A friend I train with at Fitsquad said that sometimes she sees a kid and all of a sudden it overwhelms her, but then it passes. For me, it's not passing. I know there is no rush - I can have children up until my 70s, whilst women have a ticking body clock. I got my sperm checked and the doctor showed me the little tadpoles: "See that one there swimming slowly? It's because you have been drinking too much coffee and had a big weekend."

I have a good sperm count but I need to stop drinking five coffees a day and cut out the Friday night lock-ins. Then those poor swimmers will soon be better than Michael Phelps.

US TV host, Jimmy Fallon, said "thanks to all mothers out there for being nature's 3D printers". Why are we on this earth? Is it to party hard because we are here for a short time not a long time?
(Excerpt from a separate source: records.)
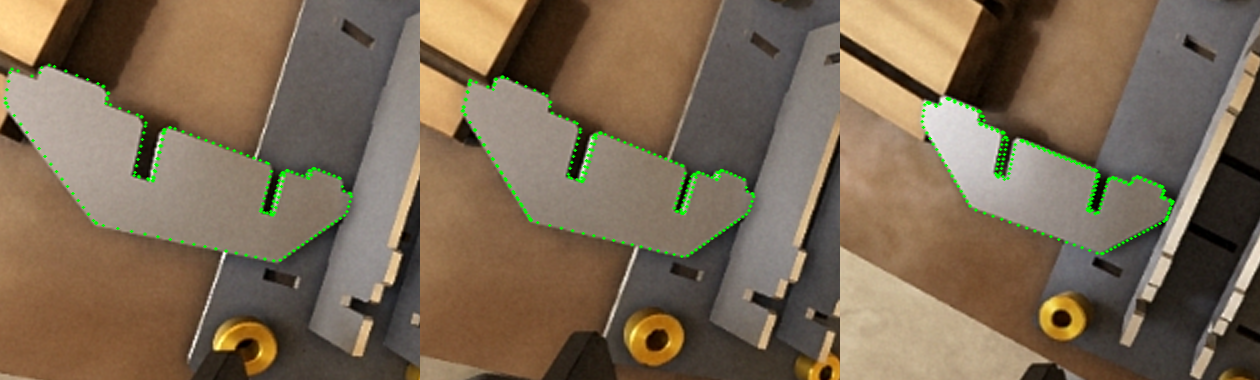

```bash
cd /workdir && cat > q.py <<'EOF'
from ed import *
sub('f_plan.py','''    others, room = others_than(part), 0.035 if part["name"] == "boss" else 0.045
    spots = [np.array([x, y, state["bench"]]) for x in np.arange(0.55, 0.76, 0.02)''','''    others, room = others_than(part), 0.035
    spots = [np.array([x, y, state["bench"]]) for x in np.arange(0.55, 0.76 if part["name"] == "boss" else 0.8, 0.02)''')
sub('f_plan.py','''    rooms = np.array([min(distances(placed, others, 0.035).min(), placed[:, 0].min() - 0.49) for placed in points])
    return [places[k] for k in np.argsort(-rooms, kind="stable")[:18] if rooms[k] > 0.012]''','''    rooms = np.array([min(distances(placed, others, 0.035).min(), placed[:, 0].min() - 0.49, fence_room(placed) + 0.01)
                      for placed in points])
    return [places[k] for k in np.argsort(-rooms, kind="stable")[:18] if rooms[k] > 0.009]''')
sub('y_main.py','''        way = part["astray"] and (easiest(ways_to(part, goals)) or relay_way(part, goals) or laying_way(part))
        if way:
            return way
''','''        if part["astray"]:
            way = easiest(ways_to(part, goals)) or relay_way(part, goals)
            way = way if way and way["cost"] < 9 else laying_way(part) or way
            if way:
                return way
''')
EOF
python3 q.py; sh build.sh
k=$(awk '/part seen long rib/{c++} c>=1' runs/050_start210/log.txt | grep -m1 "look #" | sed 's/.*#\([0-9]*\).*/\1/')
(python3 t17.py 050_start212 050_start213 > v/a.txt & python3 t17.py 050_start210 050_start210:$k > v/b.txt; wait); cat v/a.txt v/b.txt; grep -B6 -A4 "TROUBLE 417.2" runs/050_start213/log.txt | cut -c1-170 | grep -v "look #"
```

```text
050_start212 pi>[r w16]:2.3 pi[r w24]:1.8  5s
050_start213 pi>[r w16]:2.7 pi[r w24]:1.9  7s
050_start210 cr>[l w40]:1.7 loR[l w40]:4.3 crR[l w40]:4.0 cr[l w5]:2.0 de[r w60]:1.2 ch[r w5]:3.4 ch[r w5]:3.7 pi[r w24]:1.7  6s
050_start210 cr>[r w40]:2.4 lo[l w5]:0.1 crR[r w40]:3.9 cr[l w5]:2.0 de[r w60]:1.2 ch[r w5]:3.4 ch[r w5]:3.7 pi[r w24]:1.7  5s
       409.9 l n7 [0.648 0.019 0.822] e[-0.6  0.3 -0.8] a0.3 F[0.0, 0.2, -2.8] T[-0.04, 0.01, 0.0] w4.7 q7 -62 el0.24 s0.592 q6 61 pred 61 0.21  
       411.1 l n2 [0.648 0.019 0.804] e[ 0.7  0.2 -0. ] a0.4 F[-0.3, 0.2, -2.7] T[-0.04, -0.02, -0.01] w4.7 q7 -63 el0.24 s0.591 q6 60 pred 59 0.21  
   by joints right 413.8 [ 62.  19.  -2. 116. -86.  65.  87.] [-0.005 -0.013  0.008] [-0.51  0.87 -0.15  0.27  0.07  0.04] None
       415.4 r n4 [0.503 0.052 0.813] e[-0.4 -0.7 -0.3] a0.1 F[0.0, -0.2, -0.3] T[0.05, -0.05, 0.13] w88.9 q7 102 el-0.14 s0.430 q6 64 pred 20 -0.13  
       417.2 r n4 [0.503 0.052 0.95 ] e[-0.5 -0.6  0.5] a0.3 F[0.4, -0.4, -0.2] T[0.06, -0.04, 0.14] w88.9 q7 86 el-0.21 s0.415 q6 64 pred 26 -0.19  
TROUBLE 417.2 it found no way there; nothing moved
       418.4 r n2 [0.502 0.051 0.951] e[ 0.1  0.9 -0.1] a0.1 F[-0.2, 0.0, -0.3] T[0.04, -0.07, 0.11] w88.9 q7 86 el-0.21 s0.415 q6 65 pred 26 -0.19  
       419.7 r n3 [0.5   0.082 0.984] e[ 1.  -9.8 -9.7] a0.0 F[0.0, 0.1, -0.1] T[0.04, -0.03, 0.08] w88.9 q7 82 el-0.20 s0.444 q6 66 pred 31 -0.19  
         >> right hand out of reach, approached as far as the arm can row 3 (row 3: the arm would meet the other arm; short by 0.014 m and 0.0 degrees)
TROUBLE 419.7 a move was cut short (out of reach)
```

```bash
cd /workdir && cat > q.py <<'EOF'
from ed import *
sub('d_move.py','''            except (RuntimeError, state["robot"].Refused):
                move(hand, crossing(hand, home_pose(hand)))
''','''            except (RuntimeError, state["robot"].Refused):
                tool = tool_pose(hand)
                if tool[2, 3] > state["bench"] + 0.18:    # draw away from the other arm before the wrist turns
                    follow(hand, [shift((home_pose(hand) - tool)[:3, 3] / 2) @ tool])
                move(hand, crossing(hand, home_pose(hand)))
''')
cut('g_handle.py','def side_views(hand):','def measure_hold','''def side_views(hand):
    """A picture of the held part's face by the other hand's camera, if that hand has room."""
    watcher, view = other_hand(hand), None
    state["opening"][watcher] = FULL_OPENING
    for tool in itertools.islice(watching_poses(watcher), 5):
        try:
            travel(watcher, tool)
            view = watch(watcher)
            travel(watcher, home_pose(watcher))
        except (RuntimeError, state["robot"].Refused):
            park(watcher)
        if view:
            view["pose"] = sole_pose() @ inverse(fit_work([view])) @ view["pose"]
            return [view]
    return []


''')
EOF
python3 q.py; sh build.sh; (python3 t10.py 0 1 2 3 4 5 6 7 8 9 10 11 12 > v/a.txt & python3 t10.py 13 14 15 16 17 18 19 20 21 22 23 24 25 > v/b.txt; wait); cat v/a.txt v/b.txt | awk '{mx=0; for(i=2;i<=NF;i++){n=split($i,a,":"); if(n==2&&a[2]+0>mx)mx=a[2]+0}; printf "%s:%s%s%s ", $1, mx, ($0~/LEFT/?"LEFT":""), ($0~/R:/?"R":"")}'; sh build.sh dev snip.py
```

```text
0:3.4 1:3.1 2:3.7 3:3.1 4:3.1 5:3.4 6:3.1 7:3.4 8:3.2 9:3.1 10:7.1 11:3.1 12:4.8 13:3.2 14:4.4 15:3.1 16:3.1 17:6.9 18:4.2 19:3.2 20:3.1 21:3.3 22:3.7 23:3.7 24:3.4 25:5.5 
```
No, it's to reproduce. But to be honest, I was never that good at spreading my seed like some people I know, who have a different child in every port.

If a girl comes up to you in a bar and says she wants to have your baby, what do you do? You run. In Paris, sitting outside a bar, a girl came over. I wasn't going to run as she just wanted a lighter. My mate produced one and they started chatting. This girl was incredible.

I turned to my friend Terry and said "I want her to carry my child."

"Calm down, Henry," came his reply.

I know one day I will find the right girl. I hope I haven't missed the boat. My Cinder F**ckin' Rella is out there. Just not in Coppers.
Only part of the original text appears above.